Charles Henry Webb (January 24, 1834 - May 24, 1905) was an American poet, author and journalist. He was particularly known for his parodies and humorous writings.

==Biography==
Webb was born at Rouse's Point, New York in 1834.

Webb worked as both a whaler and a war correspondent. He spent three years at sea, and was then taken on by The New York Times where he covered the front lines of the Civil War.

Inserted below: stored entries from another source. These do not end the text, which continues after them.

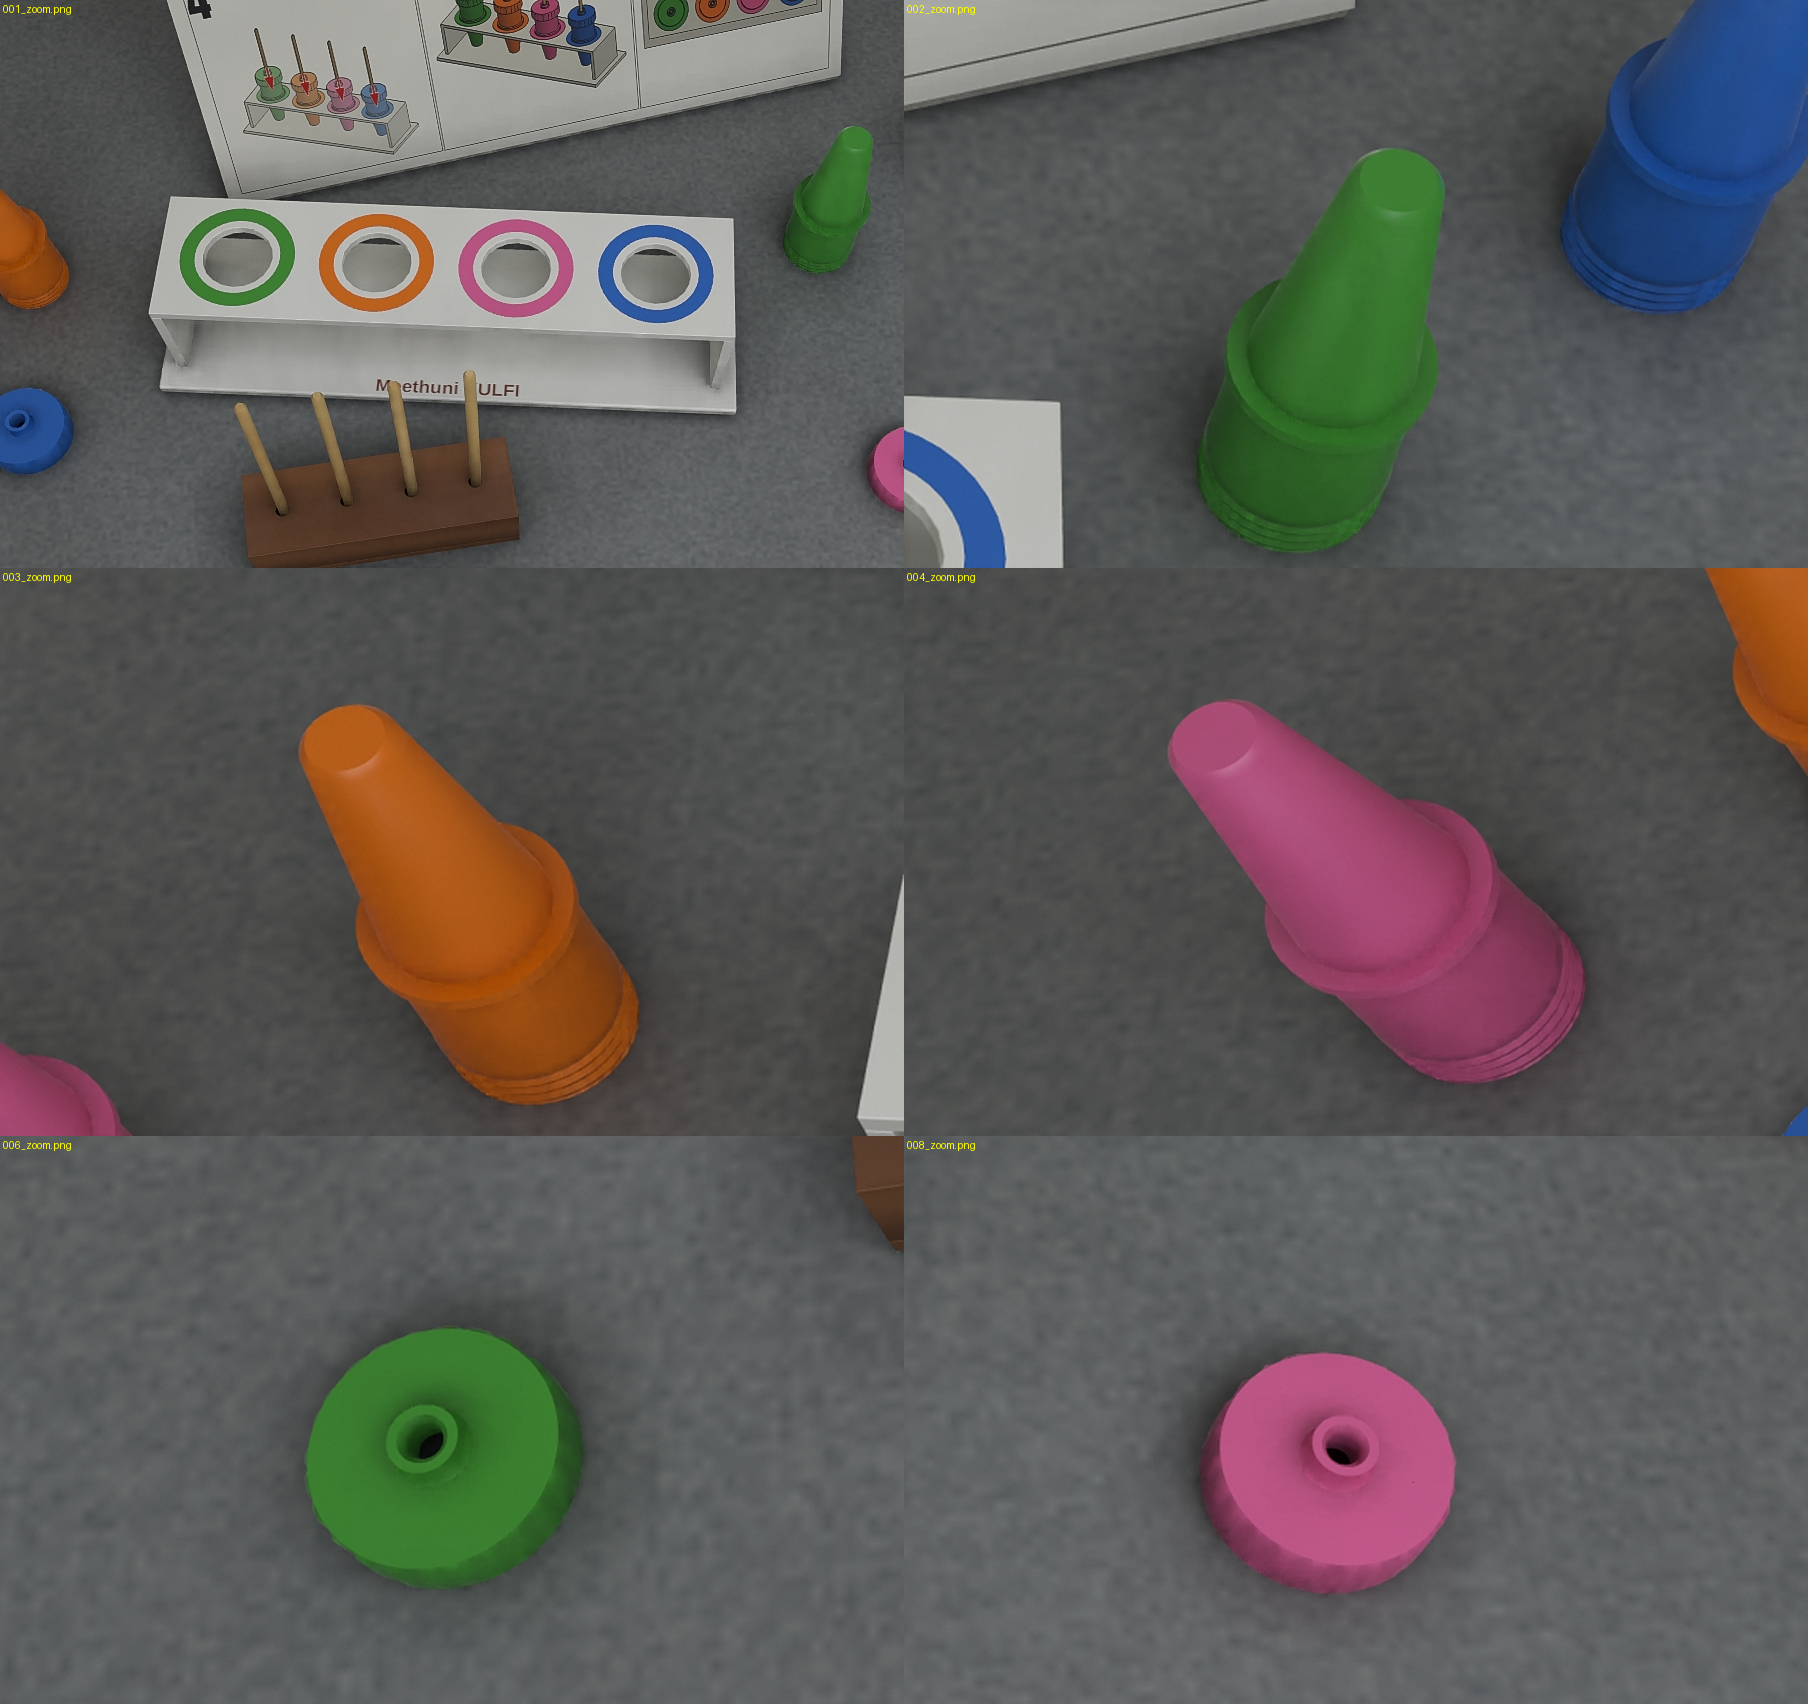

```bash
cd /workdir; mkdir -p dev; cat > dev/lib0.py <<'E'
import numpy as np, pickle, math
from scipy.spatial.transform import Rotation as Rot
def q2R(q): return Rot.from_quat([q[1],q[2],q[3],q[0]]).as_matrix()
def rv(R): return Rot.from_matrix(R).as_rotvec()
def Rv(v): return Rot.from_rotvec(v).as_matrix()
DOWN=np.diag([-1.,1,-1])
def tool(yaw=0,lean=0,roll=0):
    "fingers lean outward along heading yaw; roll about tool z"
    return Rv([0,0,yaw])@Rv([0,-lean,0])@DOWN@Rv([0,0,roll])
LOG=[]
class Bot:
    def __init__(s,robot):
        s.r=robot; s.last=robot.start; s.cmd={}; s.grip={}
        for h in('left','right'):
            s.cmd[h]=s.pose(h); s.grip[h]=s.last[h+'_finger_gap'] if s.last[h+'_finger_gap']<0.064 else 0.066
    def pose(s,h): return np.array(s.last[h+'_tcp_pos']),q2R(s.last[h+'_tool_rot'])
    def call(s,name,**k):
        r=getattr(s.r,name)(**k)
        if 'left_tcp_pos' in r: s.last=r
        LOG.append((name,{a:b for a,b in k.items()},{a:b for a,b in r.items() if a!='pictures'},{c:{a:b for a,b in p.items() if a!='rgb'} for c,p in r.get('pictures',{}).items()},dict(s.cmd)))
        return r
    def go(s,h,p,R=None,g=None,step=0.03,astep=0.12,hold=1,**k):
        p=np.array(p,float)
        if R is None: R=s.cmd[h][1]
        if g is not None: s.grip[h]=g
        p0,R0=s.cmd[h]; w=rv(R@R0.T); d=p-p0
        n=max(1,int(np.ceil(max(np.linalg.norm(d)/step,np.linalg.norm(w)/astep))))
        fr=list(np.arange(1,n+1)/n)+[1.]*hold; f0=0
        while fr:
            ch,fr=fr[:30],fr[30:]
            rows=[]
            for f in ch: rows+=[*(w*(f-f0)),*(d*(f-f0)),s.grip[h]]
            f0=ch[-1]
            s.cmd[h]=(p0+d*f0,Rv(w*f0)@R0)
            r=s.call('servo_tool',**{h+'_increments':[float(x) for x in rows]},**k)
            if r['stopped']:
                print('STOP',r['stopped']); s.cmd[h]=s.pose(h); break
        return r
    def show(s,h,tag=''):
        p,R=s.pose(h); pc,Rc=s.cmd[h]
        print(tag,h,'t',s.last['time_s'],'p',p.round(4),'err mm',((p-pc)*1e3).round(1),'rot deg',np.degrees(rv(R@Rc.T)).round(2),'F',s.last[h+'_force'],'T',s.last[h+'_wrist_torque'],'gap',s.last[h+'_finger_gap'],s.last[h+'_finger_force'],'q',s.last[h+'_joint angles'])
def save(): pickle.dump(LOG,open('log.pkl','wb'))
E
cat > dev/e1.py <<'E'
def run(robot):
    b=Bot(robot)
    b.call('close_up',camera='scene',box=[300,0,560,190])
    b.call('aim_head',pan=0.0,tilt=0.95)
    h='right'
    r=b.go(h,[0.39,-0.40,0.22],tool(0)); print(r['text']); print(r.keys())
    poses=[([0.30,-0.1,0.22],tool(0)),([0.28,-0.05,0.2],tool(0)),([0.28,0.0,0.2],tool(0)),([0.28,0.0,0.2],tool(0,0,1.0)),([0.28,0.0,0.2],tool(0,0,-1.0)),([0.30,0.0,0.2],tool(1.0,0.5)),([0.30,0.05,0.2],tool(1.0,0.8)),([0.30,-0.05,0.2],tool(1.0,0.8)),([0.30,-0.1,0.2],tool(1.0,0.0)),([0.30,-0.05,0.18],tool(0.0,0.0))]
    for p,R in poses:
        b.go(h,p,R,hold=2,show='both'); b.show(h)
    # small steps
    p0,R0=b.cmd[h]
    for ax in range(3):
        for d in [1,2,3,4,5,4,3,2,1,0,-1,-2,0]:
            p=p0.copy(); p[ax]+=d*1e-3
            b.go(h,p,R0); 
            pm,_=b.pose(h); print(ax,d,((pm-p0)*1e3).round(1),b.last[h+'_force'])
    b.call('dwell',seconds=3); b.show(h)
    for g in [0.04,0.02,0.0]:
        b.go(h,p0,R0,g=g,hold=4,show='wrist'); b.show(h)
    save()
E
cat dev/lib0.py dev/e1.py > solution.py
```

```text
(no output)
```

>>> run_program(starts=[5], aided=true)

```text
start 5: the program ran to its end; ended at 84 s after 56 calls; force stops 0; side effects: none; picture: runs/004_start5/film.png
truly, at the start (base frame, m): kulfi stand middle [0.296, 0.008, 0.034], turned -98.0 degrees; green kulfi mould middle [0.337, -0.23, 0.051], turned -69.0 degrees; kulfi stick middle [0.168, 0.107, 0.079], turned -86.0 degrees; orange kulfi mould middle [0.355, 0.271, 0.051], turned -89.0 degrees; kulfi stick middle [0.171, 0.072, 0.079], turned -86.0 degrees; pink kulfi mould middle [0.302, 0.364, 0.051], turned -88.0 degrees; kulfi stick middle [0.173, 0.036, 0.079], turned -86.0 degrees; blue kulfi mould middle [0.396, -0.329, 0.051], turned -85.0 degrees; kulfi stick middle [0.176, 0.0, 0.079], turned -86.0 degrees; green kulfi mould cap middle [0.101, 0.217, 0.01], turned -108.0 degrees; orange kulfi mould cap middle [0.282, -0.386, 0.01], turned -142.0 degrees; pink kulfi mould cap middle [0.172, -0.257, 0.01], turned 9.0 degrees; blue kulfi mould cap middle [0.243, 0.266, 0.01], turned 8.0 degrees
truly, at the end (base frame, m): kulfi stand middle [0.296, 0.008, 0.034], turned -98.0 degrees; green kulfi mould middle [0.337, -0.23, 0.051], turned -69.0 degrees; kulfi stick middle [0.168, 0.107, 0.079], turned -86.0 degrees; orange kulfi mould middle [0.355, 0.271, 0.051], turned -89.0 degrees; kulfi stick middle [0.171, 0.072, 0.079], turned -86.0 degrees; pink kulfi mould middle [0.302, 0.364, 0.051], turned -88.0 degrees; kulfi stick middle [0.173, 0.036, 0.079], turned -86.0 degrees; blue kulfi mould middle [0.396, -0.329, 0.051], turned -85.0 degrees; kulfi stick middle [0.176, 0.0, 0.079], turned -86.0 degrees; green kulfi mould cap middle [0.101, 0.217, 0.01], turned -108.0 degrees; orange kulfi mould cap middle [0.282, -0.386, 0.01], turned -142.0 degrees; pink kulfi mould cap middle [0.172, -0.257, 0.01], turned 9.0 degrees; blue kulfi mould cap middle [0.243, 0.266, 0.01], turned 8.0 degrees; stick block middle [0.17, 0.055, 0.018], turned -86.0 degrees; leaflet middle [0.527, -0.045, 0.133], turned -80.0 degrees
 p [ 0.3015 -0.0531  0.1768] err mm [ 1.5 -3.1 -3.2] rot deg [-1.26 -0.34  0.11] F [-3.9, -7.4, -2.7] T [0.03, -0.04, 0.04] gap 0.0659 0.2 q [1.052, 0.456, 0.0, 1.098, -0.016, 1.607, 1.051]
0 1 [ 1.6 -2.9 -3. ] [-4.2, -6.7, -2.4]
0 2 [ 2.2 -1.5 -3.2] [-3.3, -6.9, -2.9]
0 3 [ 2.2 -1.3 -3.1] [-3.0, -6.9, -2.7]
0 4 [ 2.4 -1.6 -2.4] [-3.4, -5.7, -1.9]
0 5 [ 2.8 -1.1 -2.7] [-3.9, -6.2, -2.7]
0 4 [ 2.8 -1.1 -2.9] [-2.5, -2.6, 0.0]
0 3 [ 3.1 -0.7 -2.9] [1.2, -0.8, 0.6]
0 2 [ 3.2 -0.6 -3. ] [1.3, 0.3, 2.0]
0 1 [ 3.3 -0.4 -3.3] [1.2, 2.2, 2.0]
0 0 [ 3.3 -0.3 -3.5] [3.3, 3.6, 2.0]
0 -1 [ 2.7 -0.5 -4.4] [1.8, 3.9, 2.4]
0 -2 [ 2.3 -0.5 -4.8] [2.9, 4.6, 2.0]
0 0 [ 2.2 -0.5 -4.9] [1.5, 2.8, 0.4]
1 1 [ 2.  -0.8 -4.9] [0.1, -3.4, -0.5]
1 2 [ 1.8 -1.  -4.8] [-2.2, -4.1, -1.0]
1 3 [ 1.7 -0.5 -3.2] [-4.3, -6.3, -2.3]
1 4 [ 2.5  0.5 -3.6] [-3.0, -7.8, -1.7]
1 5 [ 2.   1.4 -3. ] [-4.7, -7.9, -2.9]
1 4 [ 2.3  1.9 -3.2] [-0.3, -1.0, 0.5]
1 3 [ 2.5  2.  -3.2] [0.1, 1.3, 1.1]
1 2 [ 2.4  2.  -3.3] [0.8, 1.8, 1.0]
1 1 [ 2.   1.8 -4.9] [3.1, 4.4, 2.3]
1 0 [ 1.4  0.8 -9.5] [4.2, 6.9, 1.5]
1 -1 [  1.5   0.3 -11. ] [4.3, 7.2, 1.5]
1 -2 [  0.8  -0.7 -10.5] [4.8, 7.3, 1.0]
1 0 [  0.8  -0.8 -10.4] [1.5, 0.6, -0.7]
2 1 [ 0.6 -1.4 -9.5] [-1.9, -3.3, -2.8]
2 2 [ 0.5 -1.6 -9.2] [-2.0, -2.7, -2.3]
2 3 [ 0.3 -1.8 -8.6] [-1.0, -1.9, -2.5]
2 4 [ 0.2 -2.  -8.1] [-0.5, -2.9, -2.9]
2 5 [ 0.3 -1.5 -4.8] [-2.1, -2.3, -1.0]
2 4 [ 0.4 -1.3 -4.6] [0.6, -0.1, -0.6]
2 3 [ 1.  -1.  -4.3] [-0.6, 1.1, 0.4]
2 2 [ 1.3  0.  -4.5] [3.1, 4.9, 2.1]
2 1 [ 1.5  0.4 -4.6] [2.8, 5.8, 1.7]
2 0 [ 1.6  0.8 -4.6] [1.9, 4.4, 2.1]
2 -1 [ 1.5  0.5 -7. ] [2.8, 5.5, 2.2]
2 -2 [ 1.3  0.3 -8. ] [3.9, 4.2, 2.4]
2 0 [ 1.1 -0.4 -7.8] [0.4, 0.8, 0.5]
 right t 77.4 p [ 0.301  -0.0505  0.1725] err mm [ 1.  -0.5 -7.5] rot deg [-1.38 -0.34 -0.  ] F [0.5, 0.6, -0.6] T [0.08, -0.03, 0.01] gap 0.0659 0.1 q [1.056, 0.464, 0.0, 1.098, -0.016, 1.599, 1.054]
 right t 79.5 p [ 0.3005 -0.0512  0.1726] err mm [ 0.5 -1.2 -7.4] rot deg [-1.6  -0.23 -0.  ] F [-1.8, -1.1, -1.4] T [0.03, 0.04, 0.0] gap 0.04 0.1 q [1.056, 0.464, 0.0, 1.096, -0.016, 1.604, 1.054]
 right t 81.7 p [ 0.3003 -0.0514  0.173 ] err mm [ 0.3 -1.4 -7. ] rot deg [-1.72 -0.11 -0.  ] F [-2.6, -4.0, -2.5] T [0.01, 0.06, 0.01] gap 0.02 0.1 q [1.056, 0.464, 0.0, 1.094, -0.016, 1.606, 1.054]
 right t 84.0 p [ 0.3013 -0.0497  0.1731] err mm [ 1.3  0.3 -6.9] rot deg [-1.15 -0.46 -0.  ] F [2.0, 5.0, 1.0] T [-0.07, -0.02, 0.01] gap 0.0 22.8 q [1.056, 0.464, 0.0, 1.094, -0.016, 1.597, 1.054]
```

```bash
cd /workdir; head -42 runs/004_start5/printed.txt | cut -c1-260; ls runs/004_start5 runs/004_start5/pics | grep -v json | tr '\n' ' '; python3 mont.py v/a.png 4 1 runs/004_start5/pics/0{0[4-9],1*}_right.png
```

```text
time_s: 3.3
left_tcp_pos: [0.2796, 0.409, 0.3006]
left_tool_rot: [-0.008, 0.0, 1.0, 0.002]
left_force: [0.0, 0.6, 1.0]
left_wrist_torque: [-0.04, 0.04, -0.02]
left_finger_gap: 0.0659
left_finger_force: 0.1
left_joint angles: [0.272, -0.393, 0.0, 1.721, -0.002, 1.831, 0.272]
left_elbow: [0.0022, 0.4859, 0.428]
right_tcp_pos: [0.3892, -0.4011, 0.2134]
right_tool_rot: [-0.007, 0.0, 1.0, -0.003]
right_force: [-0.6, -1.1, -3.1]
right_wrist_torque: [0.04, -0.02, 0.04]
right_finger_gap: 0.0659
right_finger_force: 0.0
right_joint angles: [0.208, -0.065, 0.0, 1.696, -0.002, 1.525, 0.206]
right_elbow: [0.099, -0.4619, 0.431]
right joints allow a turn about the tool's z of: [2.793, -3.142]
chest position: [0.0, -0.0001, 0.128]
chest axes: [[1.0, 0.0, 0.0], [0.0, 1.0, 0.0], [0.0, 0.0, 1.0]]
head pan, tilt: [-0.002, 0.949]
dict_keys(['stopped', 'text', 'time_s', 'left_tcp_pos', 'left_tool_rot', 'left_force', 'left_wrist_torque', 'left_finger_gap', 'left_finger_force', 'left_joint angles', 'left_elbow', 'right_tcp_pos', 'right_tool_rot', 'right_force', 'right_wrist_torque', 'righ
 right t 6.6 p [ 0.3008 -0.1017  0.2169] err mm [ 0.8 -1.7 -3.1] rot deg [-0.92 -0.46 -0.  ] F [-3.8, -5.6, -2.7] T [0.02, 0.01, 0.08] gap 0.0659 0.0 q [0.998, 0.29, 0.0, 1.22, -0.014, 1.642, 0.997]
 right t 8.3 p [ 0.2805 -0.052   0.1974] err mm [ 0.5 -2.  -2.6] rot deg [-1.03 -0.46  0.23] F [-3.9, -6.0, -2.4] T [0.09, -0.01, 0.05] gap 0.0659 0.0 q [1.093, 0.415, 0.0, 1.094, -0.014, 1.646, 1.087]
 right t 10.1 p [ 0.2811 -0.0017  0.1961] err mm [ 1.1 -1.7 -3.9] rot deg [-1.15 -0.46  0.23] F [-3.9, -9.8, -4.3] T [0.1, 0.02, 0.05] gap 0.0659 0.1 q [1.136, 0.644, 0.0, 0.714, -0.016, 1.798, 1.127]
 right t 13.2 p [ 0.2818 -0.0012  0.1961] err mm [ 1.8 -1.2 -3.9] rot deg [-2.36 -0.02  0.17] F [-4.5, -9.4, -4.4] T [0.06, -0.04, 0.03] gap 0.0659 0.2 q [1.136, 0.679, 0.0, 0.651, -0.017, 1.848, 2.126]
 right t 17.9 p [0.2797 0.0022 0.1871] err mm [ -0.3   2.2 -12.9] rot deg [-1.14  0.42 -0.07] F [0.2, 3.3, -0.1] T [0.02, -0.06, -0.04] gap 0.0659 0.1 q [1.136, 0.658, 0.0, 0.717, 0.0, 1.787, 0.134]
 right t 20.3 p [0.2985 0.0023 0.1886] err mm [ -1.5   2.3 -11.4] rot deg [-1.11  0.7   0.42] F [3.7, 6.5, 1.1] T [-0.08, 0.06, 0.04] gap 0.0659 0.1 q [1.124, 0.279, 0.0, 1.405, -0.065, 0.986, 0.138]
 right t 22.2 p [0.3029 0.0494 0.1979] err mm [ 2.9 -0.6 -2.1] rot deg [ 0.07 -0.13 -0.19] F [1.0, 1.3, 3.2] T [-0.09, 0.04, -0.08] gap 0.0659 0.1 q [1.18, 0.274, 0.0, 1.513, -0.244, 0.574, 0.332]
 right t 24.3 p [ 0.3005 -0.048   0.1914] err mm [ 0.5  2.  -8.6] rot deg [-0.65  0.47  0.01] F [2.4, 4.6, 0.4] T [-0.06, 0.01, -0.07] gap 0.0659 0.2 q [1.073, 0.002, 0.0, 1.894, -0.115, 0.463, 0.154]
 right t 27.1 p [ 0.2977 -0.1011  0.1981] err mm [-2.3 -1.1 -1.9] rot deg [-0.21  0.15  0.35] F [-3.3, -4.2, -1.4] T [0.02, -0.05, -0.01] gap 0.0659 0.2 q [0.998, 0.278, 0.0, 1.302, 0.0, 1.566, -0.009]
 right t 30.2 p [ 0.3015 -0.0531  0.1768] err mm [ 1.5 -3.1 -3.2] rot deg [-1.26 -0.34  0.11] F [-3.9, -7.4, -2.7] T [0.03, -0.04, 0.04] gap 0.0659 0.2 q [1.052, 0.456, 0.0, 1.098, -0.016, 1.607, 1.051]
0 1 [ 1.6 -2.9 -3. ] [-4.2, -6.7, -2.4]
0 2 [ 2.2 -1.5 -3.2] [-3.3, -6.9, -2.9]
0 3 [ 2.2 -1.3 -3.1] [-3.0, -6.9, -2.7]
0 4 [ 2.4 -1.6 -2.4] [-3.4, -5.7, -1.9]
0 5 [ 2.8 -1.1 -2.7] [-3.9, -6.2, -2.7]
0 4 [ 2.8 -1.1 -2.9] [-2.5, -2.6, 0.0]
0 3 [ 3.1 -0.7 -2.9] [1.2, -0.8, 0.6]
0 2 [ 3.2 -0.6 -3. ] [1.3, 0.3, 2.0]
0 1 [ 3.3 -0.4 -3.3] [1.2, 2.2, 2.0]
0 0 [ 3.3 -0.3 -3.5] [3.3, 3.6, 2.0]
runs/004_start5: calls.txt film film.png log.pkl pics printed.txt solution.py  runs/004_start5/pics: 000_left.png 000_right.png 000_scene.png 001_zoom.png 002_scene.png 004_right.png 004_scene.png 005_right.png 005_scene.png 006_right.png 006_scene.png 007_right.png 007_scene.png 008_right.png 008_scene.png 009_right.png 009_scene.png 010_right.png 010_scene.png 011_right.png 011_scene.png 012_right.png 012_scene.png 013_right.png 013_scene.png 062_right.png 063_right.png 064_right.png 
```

In April 1862, he moved to San Francisco, California and became literary editor of the San Francisco Bulletin before becoming the highest paid contributor to The Golden Era under pen names like "Inigo" and "John Paul". In his regular column for the Era in December 1863, he announced that he and Bret Harte "laid our heads together over a Mint Julep... [and] determined to start a paper" of their own. The first issue of this project, The Californian, was released in May 1864. Webb's irreverent tone and burlesques of California life and Californians, however, were not successful and in 1866 he left The Californian and returned to the East Coast.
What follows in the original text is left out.